As many as 500 pronghorn once made the trek over the divide between the Green and Gros Ventre Rivers to reach summer range in Grand Teton National Park. This year, instead of hundreds of pronghorn, wildlife biologists have counted about 25.
I drove through Grand Teton National Park recently to attend an evening event at Jackson Lake Lodge, sponsored by the Wyoming Migration Initiative. I felt like a true tourist, enthralled by the beauty of the low sun and storm clouds around the mountains. I rarely go into the park during the summer these days, as most trailheads are overflowing with vehicles and trails are crowded with people. But on that magical evening I was reminded of the reasons why so many love Grand Teton National Park.
Crepuscular light rays shone through the clouds to illuminate deep mountain canyons and sage-green flats. Wildflowers brought splashes of sunflower yellow, gilia scarlet, larkspur blue and sulfur-flower white to the scene. I was late for the meeting because of all the photos I took along the way.

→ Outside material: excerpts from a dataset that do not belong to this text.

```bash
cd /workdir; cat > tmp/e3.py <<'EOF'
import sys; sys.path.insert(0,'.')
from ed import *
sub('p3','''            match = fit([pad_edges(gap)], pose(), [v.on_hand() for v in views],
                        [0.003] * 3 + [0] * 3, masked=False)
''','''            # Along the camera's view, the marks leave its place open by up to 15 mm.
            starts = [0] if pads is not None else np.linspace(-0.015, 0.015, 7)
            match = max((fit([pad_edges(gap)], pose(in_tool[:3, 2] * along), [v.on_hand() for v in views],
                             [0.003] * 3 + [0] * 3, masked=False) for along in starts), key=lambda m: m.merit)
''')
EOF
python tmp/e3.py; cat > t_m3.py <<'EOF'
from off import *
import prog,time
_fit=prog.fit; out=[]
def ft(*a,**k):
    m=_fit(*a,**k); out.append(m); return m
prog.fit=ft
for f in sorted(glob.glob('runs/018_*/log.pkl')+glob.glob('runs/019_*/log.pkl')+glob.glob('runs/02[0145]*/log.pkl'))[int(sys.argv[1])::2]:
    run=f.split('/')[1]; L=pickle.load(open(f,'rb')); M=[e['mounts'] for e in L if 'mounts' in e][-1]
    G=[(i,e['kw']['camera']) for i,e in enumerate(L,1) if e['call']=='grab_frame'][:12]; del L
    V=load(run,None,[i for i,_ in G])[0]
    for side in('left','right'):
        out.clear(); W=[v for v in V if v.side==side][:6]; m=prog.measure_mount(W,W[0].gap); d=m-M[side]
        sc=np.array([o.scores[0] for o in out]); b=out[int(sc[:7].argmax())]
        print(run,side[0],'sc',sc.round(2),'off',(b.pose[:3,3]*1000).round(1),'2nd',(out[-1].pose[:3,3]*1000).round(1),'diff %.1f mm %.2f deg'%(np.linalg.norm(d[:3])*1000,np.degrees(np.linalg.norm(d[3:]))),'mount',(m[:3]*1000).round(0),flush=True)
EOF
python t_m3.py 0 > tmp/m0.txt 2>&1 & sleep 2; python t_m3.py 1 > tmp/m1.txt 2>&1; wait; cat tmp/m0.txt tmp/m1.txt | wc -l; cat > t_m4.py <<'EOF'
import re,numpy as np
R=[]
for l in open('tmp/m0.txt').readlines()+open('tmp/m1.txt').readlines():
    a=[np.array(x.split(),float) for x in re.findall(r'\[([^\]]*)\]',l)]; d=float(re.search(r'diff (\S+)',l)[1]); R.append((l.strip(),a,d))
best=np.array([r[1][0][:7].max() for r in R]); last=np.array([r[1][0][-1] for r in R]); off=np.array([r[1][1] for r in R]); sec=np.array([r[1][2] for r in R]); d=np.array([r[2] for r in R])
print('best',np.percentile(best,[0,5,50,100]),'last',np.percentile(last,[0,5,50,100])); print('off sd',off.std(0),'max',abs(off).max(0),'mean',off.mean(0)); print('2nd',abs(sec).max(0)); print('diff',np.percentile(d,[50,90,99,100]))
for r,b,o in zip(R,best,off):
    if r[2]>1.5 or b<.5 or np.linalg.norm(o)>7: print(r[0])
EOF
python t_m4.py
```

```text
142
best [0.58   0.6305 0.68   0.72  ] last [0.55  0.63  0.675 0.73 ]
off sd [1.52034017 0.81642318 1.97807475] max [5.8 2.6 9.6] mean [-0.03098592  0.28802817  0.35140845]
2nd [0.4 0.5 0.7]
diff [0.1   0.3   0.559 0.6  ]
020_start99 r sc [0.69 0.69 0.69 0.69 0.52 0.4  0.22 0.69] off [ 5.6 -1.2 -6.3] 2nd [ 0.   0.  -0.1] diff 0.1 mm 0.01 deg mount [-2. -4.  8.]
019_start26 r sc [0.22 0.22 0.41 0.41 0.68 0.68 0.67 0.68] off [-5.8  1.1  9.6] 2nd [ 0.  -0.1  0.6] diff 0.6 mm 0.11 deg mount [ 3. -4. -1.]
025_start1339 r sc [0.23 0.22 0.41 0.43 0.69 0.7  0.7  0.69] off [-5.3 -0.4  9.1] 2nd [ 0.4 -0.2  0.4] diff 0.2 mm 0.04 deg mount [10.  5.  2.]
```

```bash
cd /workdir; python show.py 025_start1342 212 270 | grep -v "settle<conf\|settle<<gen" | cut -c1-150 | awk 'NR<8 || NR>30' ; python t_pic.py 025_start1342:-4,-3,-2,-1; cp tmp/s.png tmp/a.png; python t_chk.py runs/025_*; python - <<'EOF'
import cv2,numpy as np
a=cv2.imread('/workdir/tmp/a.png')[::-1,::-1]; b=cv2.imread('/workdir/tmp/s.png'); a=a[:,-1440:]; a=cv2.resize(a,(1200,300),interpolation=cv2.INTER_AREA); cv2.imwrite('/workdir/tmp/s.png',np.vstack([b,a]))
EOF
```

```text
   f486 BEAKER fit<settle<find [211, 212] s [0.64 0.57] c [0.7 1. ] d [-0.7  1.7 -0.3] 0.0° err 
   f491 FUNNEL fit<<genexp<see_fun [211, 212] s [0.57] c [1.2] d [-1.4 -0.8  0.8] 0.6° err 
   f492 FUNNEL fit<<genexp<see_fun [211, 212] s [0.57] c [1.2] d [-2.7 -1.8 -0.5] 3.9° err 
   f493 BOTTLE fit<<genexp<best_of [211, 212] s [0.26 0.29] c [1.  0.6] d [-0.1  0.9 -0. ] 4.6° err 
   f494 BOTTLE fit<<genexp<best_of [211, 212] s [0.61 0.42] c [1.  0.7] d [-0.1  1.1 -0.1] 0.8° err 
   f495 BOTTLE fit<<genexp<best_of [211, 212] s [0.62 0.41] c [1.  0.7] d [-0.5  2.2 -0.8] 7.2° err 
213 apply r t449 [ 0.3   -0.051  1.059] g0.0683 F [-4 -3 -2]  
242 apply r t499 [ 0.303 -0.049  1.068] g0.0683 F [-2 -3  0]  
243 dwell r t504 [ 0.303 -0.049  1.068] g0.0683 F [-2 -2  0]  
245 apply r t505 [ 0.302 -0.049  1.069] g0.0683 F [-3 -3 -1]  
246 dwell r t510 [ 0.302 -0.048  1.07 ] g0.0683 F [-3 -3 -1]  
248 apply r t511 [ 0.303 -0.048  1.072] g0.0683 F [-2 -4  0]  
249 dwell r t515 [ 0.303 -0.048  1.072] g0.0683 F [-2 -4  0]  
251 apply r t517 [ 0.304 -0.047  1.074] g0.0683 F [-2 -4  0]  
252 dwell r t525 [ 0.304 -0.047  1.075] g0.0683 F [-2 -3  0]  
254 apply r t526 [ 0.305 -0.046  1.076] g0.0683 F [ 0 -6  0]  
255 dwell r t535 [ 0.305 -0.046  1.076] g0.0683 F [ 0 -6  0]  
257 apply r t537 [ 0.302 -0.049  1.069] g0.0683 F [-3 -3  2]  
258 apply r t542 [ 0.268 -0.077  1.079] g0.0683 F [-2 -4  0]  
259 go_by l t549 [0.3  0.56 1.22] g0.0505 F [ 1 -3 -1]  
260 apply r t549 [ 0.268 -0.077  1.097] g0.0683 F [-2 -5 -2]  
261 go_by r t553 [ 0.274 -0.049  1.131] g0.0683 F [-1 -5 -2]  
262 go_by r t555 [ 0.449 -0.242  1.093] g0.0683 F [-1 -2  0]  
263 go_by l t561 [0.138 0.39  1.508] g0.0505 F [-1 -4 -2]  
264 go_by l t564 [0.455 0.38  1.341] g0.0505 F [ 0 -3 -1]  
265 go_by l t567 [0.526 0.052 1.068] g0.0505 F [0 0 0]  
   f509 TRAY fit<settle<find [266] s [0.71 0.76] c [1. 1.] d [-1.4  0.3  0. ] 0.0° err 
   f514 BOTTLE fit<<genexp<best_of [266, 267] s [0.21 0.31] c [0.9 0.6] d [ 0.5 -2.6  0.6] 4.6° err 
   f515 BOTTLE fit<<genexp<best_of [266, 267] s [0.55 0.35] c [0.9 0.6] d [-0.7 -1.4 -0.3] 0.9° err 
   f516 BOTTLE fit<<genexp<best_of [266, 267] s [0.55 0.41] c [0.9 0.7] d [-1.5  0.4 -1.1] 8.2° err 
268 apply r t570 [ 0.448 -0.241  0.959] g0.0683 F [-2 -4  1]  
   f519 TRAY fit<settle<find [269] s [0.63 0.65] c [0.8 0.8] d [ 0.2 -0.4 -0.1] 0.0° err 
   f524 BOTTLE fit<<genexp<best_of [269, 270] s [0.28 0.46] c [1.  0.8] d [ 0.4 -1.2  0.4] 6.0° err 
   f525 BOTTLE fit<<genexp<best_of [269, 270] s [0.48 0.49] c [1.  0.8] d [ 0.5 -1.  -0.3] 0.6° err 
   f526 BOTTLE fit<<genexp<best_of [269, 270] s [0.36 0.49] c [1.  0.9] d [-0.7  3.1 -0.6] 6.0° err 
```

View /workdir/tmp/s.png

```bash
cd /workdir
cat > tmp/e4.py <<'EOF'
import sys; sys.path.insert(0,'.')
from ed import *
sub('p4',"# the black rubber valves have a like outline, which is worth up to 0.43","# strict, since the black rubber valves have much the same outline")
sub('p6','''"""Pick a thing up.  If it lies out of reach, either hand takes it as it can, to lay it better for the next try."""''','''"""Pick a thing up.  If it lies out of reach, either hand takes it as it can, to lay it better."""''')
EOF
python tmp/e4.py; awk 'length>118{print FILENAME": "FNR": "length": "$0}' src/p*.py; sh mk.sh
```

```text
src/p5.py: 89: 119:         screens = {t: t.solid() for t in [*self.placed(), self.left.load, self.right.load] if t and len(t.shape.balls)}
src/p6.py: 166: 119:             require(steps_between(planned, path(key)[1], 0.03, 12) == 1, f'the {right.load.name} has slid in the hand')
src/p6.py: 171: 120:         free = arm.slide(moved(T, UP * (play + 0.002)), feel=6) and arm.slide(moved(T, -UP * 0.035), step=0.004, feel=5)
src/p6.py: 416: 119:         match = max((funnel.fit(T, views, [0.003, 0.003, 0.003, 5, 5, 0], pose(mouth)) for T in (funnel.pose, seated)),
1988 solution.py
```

The beautiful but pronghorn-less sagebrush habitat, in Grand Teton National Park. Photo courtesy Susan Marsh
As I headed home around 9 p.m., the light was even more sublime. The last sunlight ignited vertical faces and crags while lightning did the same to the dark clouds drifting off to the east. The low light brought out colors in the sagebrush from electric blue-green to gentle gray, along with the hues of rabbitbrush, bitterbrush, snowberry and other shrubs, each with its unique signature of color.
Scanning the array of greens, I was filled with joy and wonder, yet it never escaped me that something was missing. Where were the pronghorn? They should have fawns by now, and both adults and offspring would have glowed with deeply saturated golds and tans and whites. The land, in all its splendor, looked empty without them.
North of the Gros Ventre River crossing, as I slowed for the airport intersection (where people often seem to wait at the stop sign until you are almost there, then pull out in front of you), I saw a flash of movement not far off the roadside. Two pronghorn does nibbled on bitterbrush, their noses nearly touching, as if each sought reassurance that she was not the only one left. I whooped and waved (with window rolled up). Their coats were pale and seemed a bit shaggy compared to the usual healthy buckskin tan I would have expected, and I couldn’t help thinking it was because of the harsh winter they had endured.
But: they had made it. With their tails toward the road, I couldn’t assess whether either might be carrying a fawn, and with my need to pay attention to driving, it was impossible to tell if there might be a fawn hiding in the tall grass around them. But it gave me some hope that the Path of the Pronghorn would not be forgotten by future generations. It gave me hope that this creature, so adapted to, and emblematic of, the vast sagebrush steppe that is home, would not fade away.